Petite, menue, pleine de vie, Mylène Pardoen, a totalement inventé son métier, jusqu'à son nom poétique.
Partir de rien ne lui fait pas peur. A 30 ans, elle a réinventé sa vie. Après une carrière dans l'armée, elle entre à l'université "par la petite porte", sans le bac. Elle rêvait d'étudier l'histoire, il n'y avait pas de place, on la dirige en musicologie.
Mais à force de travailler pour les musées, en particulier celui des Invalides, la spécialiste de musique militaire, passionnée d'histoire, a réalisé son rêve: elle fouille le passé pour en restituer l'univers sonore.
Son grand projet, baptisé "Bretez", du nom du cartographe qui a réalisé le plan de Paris à l'époque de Turgot, fait entendre les bruits du quartier du Grand-Châtelet, rue par rue, pont par pont, boutique par boutique.
En écoutant cette "fresque sonore"*, on déambule entre le pont au Change et le pont Notre-Dame mais au XVIIIe siècle ! On croise les marchandes ambulantes, les bêtes qui vont à l’abattoir, les clapotis de la Seine lors de joutes nautiques...
Cette nouvelle approche, par les oreilles, permet de "vivre l'Histoire". "On devient soi-même le personnage car le son touche notre sensibilité", explique la chercheuse. "C'est une immersion", une dimension complétement différente par rapport au simple visuel.
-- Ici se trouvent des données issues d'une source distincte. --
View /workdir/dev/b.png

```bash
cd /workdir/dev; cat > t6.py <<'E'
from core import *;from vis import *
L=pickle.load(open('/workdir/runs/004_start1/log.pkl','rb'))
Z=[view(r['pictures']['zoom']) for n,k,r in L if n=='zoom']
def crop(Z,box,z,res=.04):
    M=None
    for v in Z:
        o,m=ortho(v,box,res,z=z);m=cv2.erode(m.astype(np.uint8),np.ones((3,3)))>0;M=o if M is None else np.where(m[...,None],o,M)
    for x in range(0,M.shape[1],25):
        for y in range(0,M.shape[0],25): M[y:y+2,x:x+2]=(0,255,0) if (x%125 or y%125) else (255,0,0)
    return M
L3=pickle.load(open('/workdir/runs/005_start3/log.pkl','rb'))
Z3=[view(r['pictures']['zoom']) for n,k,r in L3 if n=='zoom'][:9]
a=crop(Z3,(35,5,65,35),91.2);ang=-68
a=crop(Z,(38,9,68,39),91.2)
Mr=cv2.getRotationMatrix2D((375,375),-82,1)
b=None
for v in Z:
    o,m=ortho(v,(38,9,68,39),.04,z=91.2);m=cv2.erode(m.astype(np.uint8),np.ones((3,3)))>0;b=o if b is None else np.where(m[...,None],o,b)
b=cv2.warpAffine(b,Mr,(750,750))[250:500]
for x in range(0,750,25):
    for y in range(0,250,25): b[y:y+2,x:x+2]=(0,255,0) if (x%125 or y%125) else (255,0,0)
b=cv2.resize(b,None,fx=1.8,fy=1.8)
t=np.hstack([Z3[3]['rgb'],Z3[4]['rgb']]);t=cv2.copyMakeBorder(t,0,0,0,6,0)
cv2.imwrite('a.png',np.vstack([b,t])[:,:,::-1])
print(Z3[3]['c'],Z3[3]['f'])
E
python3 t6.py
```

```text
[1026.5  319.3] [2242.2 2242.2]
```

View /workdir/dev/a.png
"Je n'invente pas de son, je ne crée pas de sons", explique la quinquagénaire aux cheveux très courts. Avec l'aide de spécialistes, d'historiens, elle reconstitue les métiers disparus, les outils du passé. Elle enregistre les sons qu'ils produisent et "les remet dans leur jus".
- Prix Nobel du sonore -
Au XVIIIe siècle, les rues étaient étroites, les ponts supportaient des maisons, les matériaux de construction étaient différents. Les sons n’avaient pas "la même saveur".
"Un façade en bois ne va pas sonner comme un mur en pierres", sourit cette amoureuse du détail qui depuis plus de 10 ans fouille toutes les archives d'époque pour ressusciter ces rues aujourd’hui effacées.
"L'armée et la recherche, ce sont deux vies différentes mais la première m'a donné le gout d'aller au bout des choses", avoue Mylène Pardoen en poste à l'Institut des Sciences de l'Homme (ISH) de Lyon.
"En faisant écouter les sons du passé, je veux aussi sensibiliser sur les sons du présent", explique la chercheuse. "Aujourd'hui, on est dans une société où on se replie dans son propre son". "Beaucoup de gens se promènent avec le casque sur les oreilles et les autres de toute façon n'écoutent pas le monde".
Ce n'est pas son cas. La musicologue écoute tout le temps. Un souvenir de son ancien métier de mécanicienne sur hélicoptère. "Quand on est militaire, on travaille avec tous nos sens."
"Les enfants écoutent tout" mais quand on devient adulte, nos préoccupations nous accaparent, "il n'y a plus de connections possibles avec son voisin".
"Ca nous coupe de tout ce qui est collectif, la collectivité n'existe plus", regrette Mylène Pardoen, qui écume les colloques et les manifestations scientifiques pour partager son savoir et surtout redonner ses lettres de noblesse aux bruits qui n'ont pas toujours été perçus comme une nuisance.
"Le son c'est important, ça génère des émotions". "Ce sont ces émotions qui nous motivent, s'il n'y a pas d'émotion, il n'y a pas grand chose", note la chercheuse.
Comme une militante, elle fait écouter la ville à qui veut bien pour "ouvrir nos sens".
Et elle y gagne de bons souvenirs. Comme cette fois où après avoir entendu sa reconstitution sonore, un enfant de CE2 s'est dressé devant elle pour lui dire: "C'est mieux qu'Assassin's Creed, tu sais !".
"Avec ce petit bonhomme, j'ai reçu le prix Nobel du paysage sonore", s'amuse la chercheuse.